対ホラズム戦が終わり、アウラガに帰還したチンギスに、”ある人物”の裏切りが知らされます。
一方、チンギスから受けた傷を山中で癒すマルガーシのもとに、故トルケン大后の配下で“水心”の頭・カルアシンが訪れ、贈り主を明かさないままマルガーシに見事な剣を手渡します。
さらにカルアシンはマルガーシに兵馬の調練を依頼し、次なる闘いに参戦してほしいと打診しますが・・。

ついに、ラスト。
この巻では、砂漠にある〈黒水城〉に集結した"反チンギス連合"と、彼らを討伐する為に出兵したモンゴル国との戦いがメインに描かれています。
"黒水軍"は、ホラズム国や金国の残党、さらに西夏の兵や、あの"ジャムカ大好き一族"のバルグト族も参戦していて、他の方のレビューにもあるように、さながら"敗者復活戦"の様相を呈しております。
で、"黒水軍"の総帥にマルガーシが担ぎ上げられたというところも、"対チンギス"の象徴且つレジェンドになっているジャムカの存在の大きさを感じた次第です。
そんな訳で、"チンギスVSマルガーシ"の最終決戦ともいえる、二人の正面切ってのぶつかり合いには、手に汗握ると共に胸が熱くなるものがありました。
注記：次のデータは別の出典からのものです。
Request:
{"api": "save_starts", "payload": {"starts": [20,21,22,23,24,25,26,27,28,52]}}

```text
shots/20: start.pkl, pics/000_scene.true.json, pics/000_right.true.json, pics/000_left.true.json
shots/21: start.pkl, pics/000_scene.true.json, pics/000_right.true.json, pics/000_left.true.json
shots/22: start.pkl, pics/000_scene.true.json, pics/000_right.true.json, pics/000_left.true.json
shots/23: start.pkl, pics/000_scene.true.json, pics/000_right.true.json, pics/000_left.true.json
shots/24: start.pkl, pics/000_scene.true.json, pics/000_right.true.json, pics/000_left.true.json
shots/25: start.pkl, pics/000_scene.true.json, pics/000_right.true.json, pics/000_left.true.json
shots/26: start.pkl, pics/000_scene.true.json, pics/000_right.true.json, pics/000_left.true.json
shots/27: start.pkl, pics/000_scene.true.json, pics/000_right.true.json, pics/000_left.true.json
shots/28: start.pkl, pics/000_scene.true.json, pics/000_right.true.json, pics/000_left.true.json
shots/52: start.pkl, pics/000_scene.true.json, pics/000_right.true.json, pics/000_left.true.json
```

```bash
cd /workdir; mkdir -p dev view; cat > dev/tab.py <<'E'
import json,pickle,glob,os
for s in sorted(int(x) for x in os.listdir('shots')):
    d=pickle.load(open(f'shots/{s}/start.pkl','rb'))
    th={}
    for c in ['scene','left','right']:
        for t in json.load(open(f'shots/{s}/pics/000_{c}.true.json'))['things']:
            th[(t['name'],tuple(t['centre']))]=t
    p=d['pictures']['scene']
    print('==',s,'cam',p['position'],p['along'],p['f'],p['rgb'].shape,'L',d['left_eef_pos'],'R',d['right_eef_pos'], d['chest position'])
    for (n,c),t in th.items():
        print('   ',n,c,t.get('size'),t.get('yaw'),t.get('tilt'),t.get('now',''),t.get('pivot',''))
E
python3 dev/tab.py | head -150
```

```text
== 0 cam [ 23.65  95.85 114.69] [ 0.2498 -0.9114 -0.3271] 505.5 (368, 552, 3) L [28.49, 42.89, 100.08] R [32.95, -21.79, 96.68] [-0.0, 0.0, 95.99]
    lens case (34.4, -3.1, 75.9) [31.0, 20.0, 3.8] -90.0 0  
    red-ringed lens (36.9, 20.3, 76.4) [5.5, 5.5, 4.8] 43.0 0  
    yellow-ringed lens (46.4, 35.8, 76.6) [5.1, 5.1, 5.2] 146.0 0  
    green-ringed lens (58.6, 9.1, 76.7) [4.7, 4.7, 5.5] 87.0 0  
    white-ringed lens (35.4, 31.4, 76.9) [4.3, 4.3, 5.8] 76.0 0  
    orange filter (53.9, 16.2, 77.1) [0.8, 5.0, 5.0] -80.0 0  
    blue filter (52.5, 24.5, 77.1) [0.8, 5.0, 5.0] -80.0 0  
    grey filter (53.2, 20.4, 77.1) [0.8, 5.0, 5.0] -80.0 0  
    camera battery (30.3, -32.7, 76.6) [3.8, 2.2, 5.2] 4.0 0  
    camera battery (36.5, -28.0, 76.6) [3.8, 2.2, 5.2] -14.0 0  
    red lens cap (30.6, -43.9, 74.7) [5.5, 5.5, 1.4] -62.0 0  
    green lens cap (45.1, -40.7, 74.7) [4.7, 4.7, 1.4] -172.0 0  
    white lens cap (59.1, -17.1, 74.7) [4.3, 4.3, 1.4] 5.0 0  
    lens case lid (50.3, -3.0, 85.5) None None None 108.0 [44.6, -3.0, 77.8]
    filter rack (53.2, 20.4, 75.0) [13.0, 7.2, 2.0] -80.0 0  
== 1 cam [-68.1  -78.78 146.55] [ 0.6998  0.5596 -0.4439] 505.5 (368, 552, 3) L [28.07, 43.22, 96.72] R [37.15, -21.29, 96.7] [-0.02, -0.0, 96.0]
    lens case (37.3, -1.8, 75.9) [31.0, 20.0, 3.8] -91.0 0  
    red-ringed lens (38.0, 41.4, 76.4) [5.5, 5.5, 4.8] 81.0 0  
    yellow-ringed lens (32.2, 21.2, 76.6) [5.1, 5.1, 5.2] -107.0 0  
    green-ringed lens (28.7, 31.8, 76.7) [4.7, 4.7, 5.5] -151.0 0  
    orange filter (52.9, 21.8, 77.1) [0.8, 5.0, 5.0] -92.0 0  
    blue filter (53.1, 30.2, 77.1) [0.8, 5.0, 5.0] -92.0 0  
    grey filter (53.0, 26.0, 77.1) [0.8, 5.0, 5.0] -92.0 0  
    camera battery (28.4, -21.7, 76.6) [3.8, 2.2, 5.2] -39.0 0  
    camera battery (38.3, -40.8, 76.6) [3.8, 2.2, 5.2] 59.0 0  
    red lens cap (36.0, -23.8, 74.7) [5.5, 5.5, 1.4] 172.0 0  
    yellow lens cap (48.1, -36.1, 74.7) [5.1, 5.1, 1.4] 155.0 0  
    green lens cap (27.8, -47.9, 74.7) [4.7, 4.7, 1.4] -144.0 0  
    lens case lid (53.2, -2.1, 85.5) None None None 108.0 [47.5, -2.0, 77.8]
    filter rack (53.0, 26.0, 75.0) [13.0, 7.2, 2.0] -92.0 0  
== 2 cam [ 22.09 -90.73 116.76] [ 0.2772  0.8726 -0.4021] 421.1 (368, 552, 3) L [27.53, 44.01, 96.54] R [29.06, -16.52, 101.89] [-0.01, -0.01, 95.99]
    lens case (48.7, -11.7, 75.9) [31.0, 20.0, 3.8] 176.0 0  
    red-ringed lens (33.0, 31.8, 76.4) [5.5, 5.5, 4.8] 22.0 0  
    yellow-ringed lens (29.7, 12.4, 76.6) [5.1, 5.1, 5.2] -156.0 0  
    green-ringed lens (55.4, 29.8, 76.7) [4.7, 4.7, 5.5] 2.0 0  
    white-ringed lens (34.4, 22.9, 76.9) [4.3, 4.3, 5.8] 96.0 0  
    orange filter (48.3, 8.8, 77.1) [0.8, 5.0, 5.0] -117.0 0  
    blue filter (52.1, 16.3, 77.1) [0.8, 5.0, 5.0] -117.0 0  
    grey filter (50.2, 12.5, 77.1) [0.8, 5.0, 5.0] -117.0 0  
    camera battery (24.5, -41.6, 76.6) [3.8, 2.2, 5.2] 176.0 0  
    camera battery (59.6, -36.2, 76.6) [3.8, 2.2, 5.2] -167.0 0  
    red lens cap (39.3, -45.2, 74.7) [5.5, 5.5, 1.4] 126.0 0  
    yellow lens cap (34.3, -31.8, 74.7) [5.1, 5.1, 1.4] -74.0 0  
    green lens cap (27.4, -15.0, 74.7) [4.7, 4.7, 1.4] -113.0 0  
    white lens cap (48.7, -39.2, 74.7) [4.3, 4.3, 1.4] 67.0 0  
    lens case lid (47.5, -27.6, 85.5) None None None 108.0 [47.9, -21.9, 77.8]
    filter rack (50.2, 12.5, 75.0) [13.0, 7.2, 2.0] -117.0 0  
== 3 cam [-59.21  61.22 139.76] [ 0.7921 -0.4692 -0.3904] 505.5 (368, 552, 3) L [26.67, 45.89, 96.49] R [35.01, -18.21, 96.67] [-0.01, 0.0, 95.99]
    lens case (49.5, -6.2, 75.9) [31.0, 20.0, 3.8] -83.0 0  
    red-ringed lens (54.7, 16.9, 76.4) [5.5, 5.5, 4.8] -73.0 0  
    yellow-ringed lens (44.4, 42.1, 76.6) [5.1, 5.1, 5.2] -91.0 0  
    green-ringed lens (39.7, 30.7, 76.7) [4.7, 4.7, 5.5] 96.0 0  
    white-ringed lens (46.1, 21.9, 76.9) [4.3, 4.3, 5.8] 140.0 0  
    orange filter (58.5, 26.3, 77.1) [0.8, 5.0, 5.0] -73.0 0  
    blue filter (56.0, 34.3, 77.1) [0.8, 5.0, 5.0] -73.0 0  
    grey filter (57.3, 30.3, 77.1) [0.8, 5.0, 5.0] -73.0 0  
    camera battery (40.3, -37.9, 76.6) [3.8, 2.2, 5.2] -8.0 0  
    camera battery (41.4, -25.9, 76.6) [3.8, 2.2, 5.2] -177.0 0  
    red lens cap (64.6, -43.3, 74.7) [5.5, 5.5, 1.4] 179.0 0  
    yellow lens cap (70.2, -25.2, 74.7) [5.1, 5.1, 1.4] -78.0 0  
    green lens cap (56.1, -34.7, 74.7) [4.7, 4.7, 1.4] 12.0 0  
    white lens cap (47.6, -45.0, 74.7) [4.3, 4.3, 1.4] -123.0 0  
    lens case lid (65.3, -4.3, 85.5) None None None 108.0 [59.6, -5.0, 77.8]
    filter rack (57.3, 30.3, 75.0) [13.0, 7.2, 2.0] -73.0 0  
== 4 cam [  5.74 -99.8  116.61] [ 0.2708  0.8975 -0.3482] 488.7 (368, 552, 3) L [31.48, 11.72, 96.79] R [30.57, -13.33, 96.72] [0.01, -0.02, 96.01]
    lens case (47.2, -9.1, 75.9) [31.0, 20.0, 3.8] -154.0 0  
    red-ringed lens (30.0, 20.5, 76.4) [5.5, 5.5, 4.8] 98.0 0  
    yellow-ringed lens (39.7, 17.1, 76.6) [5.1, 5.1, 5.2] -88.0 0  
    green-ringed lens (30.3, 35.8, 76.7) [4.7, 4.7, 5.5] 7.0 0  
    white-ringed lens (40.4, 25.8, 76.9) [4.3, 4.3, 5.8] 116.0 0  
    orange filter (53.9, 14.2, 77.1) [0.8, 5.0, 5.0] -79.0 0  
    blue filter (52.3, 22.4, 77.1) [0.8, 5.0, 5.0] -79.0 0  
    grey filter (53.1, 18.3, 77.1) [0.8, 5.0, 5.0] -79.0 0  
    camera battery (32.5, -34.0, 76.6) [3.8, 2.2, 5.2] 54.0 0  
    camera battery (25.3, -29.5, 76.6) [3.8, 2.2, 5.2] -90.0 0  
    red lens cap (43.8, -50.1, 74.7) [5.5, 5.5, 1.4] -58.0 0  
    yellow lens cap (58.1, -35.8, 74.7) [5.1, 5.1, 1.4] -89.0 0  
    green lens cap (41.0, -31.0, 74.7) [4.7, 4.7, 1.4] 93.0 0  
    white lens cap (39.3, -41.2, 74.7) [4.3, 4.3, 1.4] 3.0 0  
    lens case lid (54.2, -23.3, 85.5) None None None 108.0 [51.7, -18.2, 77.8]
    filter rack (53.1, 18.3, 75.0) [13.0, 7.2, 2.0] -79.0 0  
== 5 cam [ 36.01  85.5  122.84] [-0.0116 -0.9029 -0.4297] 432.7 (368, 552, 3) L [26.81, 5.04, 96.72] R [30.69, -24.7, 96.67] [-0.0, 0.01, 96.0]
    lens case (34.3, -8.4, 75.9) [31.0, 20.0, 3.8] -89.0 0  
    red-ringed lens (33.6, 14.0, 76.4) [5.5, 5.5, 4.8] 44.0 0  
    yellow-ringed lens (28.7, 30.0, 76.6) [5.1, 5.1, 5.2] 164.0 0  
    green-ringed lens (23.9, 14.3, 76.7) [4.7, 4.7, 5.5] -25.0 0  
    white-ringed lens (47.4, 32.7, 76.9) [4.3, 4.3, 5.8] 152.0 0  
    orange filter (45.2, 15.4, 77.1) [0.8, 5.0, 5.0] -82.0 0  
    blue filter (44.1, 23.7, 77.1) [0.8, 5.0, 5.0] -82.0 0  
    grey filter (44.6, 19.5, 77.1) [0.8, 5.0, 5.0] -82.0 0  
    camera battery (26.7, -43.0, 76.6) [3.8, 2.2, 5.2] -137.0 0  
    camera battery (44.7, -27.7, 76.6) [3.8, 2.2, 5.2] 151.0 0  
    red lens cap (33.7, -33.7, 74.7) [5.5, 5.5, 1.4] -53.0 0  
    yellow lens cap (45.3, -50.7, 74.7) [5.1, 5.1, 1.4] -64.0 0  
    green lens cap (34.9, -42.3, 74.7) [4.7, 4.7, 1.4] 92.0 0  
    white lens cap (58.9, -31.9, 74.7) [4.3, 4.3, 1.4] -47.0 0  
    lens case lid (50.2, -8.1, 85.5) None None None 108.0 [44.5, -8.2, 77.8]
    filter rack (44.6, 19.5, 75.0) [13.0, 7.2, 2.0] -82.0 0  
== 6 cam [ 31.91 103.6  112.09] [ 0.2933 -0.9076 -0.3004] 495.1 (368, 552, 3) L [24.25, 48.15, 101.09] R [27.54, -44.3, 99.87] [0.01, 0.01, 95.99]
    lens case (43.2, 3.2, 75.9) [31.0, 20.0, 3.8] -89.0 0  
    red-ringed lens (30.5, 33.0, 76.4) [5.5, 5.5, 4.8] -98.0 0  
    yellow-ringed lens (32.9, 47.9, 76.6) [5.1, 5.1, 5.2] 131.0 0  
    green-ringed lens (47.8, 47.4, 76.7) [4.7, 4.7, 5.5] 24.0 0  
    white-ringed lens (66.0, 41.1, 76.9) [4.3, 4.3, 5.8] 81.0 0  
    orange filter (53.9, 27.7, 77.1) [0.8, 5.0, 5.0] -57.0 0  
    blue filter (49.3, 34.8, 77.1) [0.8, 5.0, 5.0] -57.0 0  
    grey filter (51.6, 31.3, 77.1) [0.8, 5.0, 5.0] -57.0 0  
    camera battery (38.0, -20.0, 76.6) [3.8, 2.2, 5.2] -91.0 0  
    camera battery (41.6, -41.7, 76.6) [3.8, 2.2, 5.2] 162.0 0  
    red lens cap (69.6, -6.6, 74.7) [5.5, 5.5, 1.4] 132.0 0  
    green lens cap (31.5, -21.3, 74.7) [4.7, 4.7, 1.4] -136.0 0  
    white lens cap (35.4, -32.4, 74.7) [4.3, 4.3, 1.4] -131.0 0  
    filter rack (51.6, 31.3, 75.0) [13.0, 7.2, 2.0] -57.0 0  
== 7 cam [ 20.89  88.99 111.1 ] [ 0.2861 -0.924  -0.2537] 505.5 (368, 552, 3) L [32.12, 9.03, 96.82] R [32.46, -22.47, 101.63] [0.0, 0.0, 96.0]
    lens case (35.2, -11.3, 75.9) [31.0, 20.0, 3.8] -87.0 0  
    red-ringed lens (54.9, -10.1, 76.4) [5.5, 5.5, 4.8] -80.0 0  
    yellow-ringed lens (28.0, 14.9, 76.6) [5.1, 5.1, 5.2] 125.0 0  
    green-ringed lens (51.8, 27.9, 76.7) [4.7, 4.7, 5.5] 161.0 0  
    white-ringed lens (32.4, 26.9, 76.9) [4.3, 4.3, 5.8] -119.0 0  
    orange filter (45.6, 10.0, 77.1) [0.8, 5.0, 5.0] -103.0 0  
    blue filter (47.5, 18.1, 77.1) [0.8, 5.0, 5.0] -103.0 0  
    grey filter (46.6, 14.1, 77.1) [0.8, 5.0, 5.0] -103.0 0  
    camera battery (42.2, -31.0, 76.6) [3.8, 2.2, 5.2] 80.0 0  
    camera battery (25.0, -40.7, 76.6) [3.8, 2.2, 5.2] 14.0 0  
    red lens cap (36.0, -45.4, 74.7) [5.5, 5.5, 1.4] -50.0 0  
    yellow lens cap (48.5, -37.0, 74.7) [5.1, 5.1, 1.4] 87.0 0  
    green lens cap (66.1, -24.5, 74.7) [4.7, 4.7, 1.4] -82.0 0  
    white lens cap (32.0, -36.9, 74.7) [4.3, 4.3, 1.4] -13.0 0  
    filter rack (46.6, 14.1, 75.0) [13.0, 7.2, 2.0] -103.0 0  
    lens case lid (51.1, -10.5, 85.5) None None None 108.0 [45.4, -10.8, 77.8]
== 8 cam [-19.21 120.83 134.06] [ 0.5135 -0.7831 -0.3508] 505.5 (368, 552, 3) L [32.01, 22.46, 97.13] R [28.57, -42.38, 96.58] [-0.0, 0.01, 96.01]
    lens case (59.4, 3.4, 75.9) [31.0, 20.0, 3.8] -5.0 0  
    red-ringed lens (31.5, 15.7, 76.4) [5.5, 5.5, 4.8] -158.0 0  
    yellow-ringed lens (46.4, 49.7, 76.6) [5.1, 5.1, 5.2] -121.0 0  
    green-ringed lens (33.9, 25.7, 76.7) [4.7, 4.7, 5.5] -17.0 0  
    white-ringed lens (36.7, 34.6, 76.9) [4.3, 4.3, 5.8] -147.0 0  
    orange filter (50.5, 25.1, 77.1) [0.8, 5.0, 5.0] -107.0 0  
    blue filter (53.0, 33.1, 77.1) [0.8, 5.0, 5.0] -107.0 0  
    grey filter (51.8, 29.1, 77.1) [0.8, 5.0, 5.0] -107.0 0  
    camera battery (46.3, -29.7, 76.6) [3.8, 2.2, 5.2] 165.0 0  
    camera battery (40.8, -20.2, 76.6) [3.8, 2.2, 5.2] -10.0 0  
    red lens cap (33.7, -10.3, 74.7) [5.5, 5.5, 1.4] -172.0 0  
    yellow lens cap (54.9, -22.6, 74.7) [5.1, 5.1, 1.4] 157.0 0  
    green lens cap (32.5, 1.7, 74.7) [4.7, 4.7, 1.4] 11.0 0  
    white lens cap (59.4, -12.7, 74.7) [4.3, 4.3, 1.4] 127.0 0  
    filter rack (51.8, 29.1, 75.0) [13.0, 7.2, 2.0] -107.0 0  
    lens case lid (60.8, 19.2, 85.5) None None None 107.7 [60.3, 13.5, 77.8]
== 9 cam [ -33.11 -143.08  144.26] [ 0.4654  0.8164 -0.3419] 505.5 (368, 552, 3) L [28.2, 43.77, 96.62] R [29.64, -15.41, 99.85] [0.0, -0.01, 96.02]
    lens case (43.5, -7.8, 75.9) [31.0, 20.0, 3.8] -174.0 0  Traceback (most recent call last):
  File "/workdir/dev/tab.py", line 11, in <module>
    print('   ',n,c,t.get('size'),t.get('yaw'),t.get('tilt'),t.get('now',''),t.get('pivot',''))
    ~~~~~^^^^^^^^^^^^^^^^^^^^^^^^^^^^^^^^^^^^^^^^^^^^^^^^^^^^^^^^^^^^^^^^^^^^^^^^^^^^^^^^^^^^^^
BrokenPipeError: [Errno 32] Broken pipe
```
さらに、この戦には珍しくボオルチュが同行していたのも、チンギスが"テムジン"だった頃からの二人が共に歩んできた長い年月を振り返る上で感慨深いものがありましたし、チンギスとボオルチュ、ソルタホーンの三人でワチャワチャと楽しそうなシーンも多かったのも印象的でしたね。
(ボオルチュとテムルンの夫婦愛溢れるシーンも素敵でした)
それだけに、この二人の側でチンギスが”大地に還っていく”ラストは、静かですがしみじみと心に染み入ってくるものがありました。

「・・私を連れて、砂漠の旅をされた、十三歳のテムジン様です。モンゴル族キャト氏をまとめ、ジャンダラン氏のジャムカ様と、ともに草原を駆けられた、テムジン様です」
この、ボオルチュの台詞を読んで、少年時代のテムジンからの物語が走馬灯のように思い出され、もう感無量の私です。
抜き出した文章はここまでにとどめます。